Temozolomide is associated with a moderate emetic potential (Dupuis 2011; Roila 2010); antiemetics are recommended to prevent nausea and vomiting.

Oral: Swallow capsules whole with a glass of water. Absorption is affected by food; therefore, administer consistently either with food or without food (was administered in studies under fasting and nonfasting conditions). May administer on an empty stomach and/or at bedtime to reduce nausea and vomiting. Do not repeat dose if vomiting occurs after dose is administered; wait until the next scheduled dose. Do not open or chew capsules; avoid contact with skin or mucous membranes if capsules are accidentally opened or damaged.

IV: Infuse over 90 minutes. Flush line before and after administration. May be administered through the same IV line as sodium chloride 0.9%; do not administer other medications through the same IV line.

The incidence of nausea/vomiting is decreased when taken on an empty stomach.
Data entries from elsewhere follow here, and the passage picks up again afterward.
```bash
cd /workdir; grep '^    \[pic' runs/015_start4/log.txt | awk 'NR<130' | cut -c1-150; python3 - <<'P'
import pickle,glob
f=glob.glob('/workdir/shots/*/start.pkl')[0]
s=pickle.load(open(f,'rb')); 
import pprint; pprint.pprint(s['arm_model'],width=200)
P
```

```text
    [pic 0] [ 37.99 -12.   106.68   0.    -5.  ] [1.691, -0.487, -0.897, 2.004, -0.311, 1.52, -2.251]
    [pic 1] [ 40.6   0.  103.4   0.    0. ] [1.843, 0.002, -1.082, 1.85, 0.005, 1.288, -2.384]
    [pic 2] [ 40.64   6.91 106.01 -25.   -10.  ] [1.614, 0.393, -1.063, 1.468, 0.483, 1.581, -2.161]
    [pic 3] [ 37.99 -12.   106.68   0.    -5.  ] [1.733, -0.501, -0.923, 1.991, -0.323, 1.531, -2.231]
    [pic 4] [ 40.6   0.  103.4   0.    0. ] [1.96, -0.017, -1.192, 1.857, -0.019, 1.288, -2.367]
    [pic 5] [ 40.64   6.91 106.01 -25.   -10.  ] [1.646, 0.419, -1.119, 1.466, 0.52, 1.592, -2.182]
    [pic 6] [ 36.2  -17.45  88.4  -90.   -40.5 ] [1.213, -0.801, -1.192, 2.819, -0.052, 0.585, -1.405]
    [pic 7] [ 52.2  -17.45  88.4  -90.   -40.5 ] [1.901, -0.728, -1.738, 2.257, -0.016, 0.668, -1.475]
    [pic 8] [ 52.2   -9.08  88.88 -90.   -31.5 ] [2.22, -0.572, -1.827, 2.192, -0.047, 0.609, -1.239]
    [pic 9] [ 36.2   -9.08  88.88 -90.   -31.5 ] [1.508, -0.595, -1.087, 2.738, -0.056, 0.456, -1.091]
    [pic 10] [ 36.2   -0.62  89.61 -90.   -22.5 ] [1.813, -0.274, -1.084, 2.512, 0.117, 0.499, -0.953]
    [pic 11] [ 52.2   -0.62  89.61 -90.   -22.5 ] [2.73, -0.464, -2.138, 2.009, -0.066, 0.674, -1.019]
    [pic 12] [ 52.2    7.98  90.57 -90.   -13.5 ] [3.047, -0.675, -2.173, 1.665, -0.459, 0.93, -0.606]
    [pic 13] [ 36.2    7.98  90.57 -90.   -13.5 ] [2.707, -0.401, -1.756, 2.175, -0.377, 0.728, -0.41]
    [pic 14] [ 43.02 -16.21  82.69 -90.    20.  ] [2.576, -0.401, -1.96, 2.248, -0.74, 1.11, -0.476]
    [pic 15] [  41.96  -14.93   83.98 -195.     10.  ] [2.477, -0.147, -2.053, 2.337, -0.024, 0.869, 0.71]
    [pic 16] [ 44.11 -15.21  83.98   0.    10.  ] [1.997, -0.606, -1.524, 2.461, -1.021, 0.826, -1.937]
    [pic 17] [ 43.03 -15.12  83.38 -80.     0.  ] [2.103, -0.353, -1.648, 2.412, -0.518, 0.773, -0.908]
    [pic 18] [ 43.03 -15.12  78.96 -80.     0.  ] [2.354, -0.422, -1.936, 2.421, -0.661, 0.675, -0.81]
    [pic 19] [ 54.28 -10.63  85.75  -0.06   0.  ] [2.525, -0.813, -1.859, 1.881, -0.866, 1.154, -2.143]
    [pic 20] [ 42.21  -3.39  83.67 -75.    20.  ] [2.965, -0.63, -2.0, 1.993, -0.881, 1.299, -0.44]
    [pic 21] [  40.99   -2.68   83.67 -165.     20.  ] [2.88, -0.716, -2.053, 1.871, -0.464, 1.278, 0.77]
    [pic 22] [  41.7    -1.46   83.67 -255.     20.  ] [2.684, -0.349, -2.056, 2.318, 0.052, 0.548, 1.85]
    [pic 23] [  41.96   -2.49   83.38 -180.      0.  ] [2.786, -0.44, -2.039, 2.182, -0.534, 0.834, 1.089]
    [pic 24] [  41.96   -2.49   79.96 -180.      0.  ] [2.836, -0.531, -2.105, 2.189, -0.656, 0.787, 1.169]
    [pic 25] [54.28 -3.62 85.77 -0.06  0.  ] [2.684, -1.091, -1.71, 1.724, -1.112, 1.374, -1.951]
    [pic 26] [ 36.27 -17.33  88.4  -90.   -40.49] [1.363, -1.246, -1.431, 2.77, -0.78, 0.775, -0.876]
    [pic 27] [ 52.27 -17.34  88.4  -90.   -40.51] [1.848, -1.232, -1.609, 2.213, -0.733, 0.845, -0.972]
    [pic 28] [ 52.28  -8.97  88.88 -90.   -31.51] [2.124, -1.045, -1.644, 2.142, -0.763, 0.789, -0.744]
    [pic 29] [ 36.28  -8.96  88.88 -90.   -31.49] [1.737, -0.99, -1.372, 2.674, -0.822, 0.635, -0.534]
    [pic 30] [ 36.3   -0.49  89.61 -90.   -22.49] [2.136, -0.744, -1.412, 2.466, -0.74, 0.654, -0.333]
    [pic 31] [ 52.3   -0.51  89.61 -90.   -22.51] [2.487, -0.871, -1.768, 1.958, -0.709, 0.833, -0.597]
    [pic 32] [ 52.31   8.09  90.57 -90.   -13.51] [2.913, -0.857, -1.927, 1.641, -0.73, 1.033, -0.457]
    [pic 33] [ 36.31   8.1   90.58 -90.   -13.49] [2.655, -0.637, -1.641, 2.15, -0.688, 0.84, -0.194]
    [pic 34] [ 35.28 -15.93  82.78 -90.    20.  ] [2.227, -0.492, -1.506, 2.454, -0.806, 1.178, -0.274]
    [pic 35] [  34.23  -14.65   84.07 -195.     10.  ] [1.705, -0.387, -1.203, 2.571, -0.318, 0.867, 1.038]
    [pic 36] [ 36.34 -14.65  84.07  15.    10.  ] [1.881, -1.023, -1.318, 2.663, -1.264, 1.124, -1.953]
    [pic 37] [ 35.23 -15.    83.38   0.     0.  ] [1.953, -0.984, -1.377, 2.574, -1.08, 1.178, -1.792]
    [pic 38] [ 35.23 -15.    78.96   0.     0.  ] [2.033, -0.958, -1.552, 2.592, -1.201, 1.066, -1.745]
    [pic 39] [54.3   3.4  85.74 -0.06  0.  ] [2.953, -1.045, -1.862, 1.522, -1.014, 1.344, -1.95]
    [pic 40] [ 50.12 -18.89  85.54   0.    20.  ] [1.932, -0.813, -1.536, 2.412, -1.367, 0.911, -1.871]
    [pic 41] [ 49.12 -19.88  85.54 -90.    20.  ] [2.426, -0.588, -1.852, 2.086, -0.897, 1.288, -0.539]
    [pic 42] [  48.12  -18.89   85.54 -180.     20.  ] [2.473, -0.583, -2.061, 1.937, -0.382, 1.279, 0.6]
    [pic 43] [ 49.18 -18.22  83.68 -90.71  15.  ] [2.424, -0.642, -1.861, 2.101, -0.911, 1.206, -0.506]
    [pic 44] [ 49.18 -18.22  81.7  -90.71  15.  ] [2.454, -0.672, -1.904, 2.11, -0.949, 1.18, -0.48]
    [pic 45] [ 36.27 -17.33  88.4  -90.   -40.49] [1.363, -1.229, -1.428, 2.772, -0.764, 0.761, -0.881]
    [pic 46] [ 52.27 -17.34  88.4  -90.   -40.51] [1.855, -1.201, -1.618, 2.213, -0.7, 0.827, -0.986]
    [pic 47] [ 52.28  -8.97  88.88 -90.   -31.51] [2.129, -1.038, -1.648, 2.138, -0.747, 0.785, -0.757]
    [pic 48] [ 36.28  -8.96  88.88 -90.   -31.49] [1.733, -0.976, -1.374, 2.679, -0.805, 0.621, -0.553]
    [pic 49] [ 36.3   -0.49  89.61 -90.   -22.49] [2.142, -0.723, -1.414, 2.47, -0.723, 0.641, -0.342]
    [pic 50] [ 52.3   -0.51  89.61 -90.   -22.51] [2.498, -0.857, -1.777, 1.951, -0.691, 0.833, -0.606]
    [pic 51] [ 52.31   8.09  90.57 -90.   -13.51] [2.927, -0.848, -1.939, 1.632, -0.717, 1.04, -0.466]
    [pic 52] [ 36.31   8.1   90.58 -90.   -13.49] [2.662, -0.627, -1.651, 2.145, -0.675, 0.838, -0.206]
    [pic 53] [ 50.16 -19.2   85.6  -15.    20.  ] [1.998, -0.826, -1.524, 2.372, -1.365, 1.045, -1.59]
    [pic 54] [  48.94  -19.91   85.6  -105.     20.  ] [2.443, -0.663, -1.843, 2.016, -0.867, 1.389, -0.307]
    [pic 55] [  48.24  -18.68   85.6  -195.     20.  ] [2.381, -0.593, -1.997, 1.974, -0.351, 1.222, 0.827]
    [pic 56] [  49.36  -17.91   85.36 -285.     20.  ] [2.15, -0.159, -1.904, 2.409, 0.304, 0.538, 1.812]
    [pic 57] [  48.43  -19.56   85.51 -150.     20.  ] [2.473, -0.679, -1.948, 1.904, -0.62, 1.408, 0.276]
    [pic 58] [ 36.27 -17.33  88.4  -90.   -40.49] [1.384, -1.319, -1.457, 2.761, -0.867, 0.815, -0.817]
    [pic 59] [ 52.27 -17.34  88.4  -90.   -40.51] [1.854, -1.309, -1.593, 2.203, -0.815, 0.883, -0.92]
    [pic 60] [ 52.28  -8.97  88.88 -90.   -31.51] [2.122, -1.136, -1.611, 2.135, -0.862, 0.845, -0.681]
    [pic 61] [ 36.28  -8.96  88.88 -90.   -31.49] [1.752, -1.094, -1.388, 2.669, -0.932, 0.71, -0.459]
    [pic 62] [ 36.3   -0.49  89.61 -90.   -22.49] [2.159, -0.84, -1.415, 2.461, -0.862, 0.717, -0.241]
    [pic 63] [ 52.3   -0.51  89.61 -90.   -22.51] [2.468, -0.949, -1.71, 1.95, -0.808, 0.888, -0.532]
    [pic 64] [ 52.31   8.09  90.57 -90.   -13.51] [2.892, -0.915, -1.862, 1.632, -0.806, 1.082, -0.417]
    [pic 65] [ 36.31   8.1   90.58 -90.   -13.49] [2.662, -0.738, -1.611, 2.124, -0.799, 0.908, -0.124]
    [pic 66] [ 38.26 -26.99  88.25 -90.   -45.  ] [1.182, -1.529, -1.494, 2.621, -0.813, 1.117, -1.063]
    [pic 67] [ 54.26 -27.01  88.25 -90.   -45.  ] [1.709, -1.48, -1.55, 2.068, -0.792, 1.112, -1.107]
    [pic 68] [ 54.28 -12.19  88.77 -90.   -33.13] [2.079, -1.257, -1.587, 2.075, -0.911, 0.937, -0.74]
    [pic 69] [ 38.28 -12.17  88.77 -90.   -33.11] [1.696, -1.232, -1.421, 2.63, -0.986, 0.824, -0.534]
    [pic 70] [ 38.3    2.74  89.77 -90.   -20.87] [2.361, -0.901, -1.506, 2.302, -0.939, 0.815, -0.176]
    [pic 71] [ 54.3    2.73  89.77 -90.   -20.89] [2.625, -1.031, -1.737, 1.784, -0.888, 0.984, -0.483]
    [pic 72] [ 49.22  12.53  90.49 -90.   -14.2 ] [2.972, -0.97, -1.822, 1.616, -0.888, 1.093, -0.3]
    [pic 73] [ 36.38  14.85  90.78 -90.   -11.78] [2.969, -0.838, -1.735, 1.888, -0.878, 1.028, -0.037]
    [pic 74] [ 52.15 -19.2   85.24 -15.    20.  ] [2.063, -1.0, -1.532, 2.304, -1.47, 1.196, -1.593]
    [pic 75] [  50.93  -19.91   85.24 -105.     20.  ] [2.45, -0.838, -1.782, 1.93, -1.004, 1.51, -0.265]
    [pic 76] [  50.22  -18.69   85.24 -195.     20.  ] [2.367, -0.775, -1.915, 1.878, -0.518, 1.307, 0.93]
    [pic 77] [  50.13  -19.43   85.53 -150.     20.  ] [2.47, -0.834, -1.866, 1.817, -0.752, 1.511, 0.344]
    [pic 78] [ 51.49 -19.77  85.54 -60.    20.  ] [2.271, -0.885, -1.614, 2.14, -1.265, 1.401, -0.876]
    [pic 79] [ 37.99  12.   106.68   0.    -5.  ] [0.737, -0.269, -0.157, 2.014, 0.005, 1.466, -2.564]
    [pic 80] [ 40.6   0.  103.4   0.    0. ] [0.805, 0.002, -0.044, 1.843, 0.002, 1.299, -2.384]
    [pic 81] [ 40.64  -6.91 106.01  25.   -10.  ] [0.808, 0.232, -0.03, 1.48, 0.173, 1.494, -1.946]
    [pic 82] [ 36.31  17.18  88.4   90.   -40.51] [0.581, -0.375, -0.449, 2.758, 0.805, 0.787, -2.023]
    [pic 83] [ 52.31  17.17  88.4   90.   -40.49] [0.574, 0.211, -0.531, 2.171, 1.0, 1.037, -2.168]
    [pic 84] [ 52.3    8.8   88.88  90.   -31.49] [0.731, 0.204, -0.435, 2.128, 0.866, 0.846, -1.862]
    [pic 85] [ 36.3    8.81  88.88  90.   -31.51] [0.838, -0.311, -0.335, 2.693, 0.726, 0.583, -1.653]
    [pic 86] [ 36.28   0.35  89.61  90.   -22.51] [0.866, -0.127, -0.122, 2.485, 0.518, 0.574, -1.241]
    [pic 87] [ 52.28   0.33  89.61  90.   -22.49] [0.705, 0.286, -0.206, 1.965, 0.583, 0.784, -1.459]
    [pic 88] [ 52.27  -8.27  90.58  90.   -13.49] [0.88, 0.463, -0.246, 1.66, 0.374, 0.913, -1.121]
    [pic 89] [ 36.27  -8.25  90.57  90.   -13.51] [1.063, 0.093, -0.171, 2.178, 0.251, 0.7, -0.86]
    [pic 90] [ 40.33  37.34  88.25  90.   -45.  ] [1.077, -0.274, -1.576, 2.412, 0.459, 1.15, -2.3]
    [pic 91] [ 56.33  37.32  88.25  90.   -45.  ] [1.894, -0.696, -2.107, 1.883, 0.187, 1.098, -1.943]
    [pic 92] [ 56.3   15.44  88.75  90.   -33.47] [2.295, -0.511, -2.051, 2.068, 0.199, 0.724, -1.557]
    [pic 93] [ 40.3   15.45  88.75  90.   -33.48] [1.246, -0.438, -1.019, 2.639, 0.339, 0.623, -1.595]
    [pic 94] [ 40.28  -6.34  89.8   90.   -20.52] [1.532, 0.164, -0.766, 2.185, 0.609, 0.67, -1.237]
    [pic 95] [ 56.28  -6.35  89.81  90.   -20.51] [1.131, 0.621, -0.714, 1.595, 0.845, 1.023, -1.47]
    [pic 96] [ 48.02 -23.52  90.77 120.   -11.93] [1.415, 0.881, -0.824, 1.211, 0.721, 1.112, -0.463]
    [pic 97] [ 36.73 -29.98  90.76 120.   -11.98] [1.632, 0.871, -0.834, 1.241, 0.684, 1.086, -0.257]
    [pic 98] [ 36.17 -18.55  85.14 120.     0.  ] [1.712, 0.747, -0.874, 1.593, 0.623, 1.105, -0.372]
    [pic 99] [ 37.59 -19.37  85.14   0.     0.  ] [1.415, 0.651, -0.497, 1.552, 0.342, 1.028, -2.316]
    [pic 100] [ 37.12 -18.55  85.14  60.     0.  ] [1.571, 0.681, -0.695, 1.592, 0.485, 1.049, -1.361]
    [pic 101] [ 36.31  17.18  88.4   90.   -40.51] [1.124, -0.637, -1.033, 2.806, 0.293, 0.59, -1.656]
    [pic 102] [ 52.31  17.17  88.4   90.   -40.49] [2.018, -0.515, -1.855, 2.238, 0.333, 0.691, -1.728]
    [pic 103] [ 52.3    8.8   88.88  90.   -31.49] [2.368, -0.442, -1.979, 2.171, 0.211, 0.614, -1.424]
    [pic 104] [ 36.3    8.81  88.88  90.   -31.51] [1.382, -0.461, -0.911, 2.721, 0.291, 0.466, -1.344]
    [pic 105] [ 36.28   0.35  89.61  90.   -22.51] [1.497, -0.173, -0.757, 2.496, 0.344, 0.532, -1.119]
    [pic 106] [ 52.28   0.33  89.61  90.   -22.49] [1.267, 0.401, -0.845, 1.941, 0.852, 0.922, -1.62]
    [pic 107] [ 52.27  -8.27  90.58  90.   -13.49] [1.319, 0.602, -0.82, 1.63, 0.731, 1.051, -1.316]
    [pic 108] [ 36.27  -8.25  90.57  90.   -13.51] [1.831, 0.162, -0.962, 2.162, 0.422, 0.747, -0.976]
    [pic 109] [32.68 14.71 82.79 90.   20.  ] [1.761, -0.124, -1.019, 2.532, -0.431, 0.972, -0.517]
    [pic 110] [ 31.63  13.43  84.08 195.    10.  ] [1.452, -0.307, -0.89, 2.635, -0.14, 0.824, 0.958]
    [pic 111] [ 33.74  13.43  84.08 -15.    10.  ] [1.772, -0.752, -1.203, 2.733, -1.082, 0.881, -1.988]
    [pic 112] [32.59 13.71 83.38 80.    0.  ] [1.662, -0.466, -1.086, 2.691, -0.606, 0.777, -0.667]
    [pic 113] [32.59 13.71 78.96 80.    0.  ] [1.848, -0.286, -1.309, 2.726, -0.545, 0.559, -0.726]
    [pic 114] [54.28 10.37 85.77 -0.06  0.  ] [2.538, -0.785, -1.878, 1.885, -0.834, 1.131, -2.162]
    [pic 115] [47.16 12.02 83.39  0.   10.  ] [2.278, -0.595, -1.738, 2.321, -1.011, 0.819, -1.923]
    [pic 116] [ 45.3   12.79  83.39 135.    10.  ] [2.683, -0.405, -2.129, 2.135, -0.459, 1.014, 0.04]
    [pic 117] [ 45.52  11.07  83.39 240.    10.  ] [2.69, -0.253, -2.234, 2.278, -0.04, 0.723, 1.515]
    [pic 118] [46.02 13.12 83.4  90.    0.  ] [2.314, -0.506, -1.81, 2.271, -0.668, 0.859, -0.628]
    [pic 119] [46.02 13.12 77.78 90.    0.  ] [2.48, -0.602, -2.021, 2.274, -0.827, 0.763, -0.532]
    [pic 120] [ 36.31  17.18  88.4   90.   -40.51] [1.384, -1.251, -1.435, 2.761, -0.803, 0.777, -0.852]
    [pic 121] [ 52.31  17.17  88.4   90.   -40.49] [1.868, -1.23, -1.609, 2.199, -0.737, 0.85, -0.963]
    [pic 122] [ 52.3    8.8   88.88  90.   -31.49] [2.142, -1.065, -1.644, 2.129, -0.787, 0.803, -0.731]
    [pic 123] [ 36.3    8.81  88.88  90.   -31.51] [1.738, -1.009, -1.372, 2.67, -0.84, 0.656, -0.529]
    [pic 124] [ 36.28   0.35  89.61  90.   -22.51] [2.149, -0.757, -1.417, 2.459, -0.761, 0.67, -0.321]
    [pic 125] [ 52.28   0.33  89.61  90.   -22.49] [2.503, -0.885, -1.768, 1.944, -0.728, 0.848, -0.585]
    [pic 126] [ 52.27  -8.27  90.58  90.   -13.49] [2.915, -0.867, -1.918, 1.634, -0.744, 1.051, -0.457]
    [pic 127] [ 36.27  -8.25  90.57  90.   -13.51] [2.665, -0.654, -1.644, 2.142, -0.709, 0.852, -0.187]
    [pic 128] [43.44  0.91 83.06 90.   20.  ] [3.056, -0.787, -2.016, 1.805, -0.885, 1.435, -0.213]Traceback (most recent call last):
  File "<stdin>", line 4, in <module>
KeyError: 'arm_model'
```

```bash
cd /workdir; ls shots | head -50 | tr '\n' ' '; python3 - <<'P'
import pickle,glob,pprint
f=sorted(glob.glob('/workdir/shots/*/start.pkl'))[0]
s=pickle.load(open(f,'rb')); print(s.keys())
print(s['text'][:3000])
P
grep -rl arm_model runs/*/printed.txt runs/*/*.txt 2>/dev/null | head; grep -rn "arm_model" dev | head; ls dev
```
Take capsules consistently either with food or without food (absorption is affected by food).

CBC with differential and platelets (prior to each cycle; weekly during glioma concomitant phase treatment; at or within 48 hours of day 22 and weekly until ANC >1,500/mm3 and platelets >100,000/mm3 for glioma maintenance and astrocytoma treatment). Monitor liver function tests at baseline, halfway through the first cycle, prior to each subsequent cycle, and at ~2 to 4 weeks after the last dose.